五


 昔はこよなく食ひ意地張りて、好物はコロッケグラタンハンバーグ、給食には先づ先づ滿足したれど、家なる母は洋食さらさら作らぬ人にて、日ごろの食卓には燒き魚に冷奴、煮豆煎り豆浸し豆、おのづから父の好物並ぶも子供には魅力なき獻立、九つ十にもなれば小学生とて付き合ひ忙しく、縄跳びゴム段石蹴り遊びに日は暮れて、又ね又ねと三々五々あかれゆくに、各戸より立ちのぼれる夕餉の匂ひ空腹を刺激して、我が家の御飯今宵はカレーにてもあれかし、オムライスにてもあれかしと祈りつつ台所に駆け込めば、あひも變はらぬ煮物の大鉢に豆乾物のたぐひ、口答へ許さぬ家なればかこち顔をば見せねども、たまには揚げ物もがな洋食もがなと、心の内につぶやかれけり。
 姉妹三人買ひ物のお供は順繰りに巡り来て、我が當番とての午後、カート引きつつ母の御機嫌伺へばその日は上々の樣子、母樣今宵はピザパイなど食べたや、さる物最後に食べしはいつなりけむ、手捏ねの生地に海老イカあまた載せてよ、チーズ散らして天火に燒かばいかに美味しからむ、生地作り面倒ならば宿題いと疾く終へて手伝ひなむを、今宵はピザにしてたべ、吾が一生のお願ひと上目遣ひに拝めば、母なる人は高笑ひして、その熱心を勉強に注げかしと揶揄しつつ、八百屋魚屋にてピザの食材求むるに嬉しとは愚かなり、小躍りせむばかり荷物持ちにぞ精出だし、その日は菓子もねだらず母急き立てて、飛ぶが如くに歸り着きぬ。
 常は敬遠して立ち寄らぬ臺所、けふはエプロン着けて鼻歌交りのお手傳ひ、肘まで粉にまみれパッタンパッタンと生地打ち付くる母の姿の頼もしく、海老の殻むき背わた取り、をとつひ先生に掃除の樣をば褒められし、きのふ親友チイちゃんとかかることありて喧嘩せしと、合間合間にうち語らふほどに、會社の父より電話あり、同僚二三人連れて歸宅すべきを、酒のつまみ用意せよとのお達しありとか、母は俄かに眉根を寄せて我が面うちまもりつつ、まらうとにピザは片端ならむ、今宵は堪忍してたも、その海老甘辛く煮付けてつまみの一品に添へなむと、返事も聞かずに生地もチーズもとり片付けたるはあまりに大人の身勝手、さばかり約束せしものを、嘘つき嘘つき嘘つきと、さか髪たてて地團太踏み、歯軋りしつつ泣き騒ぐを、母も呆れてをさをさあへしらはず、食卓のカバー付け替へ、辛子和へ山葵漬け燻製などとり並べ、我が海老さへ煮物となし果てて客用の皿に盛り付けたる、口惜しさ言はむかたなし。

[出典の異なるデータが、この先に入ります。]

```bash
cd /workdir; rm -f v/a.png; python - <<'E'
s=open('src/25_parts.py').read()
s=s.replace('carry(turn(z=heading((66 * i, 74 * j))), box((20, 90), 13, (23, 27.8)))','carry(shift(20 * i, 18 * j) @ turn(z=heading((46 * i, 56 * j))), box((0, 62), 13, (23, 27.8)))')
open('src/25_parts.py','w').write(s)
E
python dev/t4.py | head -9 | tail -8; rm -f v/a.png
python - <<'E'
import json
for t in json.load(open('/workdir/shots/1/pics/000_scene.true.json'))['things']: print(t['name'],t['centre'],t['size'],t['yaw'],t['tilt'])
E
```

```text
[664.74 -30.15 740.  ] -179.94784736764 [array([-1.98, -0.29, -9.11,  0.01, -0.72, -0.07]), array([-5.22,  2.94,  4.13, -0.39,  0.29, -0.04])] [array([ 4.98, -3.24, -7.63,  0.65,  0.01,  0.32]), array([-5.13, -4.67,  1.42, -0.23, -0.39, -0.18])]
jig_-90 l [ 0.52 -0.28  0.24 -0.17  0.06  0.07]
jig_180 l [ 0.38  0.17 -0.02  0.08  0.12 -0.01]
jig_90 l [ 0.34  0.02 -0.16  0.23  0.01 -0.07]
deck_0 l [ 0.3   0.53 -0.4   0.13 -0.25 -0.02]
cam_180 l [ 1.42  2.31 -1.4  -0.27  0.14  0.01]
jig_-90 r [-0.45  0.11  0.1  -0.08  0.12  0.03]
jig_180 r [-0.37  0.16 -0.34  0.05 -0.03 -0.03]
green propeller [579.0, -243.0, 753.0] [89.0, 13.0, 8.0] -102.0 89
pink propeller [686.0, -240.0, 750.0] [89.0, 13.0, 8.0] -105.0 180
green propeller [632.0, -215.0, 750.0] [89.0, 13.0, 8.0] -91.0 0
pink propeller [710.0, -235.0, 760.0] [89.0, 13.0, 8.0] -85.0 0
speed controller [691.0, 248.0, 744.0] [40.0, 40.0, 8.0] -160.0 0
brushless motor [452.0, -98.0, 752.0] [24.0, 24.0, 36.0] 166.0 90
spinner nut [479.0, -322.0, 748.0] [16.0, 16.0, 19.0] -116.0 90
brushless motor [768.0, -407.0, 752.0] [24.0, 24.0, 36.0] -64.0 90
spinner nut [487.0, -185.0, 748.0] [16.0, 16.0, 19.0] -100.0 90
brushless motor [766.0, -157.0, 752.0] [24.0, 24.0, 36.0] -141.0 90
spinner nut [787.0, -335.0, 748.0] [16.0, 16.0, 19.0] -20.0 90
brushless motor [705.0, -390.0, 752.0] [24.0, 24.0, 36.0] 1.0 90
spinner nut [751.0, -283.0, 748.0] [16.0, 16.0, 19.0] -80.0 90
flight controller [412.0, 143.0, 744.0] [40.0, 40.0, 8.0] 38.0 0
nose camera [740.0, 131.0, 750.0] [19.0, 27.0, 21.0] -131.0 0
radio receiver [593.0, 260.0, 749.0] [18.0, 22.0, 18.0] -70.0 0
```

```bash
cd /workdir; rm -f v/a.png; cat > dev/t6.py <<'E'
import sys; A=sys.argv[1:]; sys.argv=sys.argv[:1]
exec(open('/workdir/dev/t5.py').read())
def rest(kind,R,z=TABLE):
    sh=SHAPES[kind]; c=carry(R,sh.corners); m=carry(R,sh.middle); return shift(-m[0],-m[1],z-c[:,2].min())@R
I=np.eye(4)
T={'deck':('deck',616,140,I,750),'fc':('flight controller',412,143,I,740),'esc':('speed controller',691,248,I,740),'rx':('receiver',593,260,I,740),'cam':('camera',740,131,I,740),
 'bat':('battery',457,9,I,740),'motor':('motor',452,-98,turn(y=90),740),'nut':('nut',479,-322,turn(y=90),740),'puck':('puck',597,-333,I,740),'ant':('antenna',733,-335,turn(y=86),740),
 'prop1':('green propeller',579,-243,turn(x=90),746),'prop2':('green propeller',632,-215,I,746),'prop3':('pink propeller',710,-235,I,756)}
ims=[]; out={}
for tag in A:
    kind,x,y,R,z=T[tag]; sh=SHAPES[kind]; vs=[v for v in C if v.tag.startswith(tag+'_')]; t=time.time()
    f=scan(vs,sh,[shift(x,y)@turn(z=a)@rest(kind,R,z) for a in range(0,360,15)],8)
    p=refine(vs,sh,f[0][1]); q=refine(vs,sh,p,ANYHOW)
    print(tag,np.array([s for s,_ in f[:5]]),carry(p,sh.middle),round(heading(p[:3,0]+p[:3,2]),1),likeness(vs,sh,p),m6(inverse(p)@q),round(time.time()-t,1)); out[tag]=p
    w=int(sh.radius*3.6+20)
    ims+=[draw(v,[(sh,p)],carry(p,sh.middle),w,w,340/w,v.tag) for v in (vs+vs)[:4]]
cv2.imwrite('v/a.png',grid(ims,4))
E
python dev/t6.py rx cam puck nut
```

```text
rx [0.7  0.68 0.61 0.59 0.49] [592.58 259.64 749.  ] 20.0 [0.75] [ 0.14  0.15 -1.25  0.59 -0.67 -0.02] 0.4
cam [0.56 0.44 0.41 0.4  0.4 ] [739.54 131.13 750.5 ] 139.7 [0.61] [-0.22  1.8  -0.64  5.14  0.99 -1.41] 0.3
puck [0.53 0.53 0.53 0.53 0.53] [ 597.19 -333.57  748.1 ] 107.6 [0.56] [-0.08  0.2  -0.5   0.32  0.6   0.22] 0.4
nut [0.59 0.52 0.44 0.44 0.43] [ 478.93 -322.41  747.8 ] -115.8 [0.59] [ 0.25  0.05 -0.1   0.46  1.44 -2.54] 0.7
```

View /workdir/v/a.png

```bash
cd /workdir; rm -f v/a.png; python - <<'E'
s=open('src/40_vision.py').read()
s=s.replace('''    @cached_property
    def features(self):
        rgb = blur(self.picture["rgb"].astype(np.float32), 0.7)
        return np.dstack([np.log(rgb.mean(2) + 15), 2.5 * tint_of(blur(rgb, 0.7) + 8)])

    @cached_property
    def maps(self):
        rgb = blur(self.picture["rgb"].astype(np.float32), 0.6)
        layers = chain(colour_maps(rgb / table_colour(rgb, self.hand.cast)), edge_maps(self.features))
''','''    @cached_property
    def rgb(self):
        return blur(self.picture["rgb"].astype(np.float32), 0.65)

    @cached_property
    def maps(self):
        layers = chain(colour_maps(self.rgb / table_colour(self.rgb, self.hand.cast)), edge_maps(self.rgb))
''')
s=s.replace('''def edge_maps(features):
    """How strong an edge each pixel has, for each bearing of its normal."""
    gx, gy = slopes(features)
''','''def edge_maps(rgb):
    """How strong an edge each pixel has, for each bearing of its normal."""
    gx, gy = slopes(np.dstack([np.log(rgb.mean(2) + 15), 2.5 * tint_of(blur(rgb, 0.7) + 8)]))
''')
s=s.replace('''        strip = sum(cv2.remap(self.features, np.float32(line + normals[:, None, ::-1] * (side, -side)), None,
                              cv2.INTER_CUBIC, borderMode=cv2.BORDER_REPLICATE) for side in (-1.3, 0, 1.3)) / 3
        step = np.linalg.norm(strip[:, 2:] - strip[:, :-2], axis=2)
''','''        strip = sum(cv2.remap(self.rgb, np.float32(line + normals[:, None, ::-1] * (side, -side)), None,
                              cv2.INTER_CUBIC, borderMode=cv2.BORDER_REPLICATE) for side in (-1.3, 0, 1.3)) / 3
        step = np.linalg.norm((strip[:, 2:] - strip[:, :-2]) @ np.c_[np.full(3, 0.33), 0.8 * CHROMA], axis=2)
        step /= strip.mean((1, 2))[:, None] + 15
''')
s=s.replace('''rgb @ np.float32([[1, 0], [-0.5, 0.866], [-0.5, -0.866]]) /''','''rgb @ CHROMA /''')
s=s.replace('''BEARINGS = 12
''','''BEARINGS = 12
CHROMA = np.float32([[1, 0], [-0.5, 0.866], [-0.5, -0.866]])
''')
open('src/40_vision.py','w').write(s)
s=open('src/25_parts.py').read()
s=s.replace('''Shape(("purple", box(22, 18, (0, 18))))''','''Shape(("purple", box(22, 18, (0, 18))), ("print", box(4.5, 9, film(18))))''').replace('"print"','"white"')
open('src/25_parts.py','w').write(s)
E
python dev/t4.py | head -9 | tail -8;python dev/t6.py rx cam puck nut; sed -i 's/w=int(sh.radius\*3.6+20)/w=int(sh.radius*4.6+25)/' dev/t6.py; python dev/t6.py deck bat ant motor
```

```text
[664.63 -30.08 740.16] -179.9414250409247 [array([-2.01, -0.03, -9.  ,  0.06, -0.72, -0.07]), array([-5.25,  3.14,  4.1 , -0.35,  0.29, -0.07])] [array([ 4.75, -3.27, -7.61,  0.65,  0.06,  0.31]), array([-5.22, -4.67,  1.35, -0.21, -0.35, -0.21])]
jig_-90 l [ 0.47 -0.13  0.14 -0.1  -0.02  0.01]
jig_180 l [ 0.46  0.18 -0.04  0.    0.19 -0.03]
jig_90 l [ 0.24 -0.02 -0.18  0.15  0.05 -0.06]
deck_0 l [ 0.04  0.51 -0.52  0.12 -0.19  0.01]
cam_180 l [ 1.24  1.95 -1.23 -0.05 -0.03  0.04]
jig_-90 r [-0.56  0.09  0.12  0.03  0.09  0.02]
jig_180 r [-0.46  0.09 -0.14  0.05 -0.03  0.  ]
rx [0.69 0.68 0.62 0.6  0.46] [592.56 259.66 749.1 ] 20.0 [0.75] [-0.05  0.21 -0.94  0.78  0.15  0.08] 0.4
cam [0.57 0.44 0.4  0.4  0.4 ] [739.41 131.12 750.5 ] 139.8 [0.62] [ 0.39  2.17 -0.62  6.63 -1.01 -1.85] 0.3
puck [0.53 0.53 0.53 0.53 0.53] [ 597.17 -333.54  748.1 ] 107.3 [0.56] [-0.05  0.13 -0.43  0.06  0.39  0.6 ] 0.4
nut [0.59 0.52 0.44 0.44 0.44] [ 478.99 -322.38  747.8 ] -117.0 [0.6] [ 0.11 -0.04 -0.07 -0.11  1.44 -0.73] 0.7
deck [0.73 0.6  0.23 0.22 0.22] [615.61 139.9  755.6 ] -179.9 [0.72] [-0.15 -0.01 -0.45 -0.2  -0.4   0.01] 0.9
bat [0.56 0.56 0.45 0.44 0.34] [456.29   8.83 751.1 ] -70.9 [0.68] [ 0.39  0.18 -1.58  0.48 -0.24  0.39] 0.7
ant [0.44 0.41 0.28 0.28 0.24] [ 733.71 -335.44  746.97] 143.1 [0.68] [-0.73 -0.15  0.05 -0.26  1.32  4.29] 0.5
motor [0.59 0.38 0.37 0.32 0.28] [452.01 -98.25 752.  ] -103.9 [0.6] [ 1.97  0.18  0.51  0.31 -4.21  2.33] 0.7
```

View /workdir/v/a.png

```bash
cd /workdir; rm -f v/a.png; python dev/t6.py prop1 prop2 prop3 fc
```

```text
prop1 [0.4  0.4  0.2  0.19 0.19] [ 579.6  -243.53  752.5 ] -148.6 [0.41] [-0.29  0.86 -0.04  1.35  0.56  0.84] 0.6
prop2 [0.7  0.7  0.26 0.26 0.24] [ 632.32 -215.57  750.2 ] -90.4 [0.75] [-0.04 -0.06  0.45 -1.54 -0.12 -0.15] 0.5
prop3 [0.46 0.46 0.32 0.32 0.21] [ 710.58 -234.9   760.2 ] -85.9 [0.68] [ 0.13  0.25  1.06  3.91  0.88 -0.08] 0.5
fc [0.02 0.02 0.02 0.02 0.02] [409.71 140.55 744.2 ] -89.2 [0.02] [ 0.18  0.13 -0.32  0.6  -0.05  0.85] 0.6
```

 子供心に傷つけられて、床臥しまろび天仰ぎ、この世の終はりと泣き喚く折からに父の御歸還、ほろ醉ひ加減の大人三四人うち連れて、ドヤドヤと上がりこめば居間は忽ち酒宴の續き、姉妹は行儀良く挨拶し頭撫でられ土産などもらふを、拗ね者の次女はいかにしたるぞさもしき奴、置け置け、文句言ふには食はすなと事情察せし父にも一喝され、げにぞ身の置き所なき。
 一寸の虫にも五分の魂、幼くともプライドあれば我からは折れじと決意固めて挨拶にも出でず、子供部屋の布團に息を潜めたるに、やうやう酒宴も果てつるにや、一人また一人と客人も歸りたる氣配、親への口答へはこの家にては食事抜きの極刑なれば、今更に甘き汁をば思はねど、さばかりの叫喚に声嗄れ腹も空き果てて、水一杯をだに飲まばやと、ひもじさに耐へ兼ね恐る恐るにさし覗くを、台所に佇める母の目ざとく見付けて無言の手招き、炊飯器傍の椅子に座らせて次々と握り飯渡すを、これも無言にとり食ふ娘、冷飯に味噌まぶせるのみの握り飯ながら、涙交りに噛みしめし味のうまかりしよ、父は酒豪の人なればさしも醉はで居間に新聞讀むめるを、背を向けたれば母娘の遣り取り心付かざりしか、武士の情けと見逃したりしか、いさや今も知らず。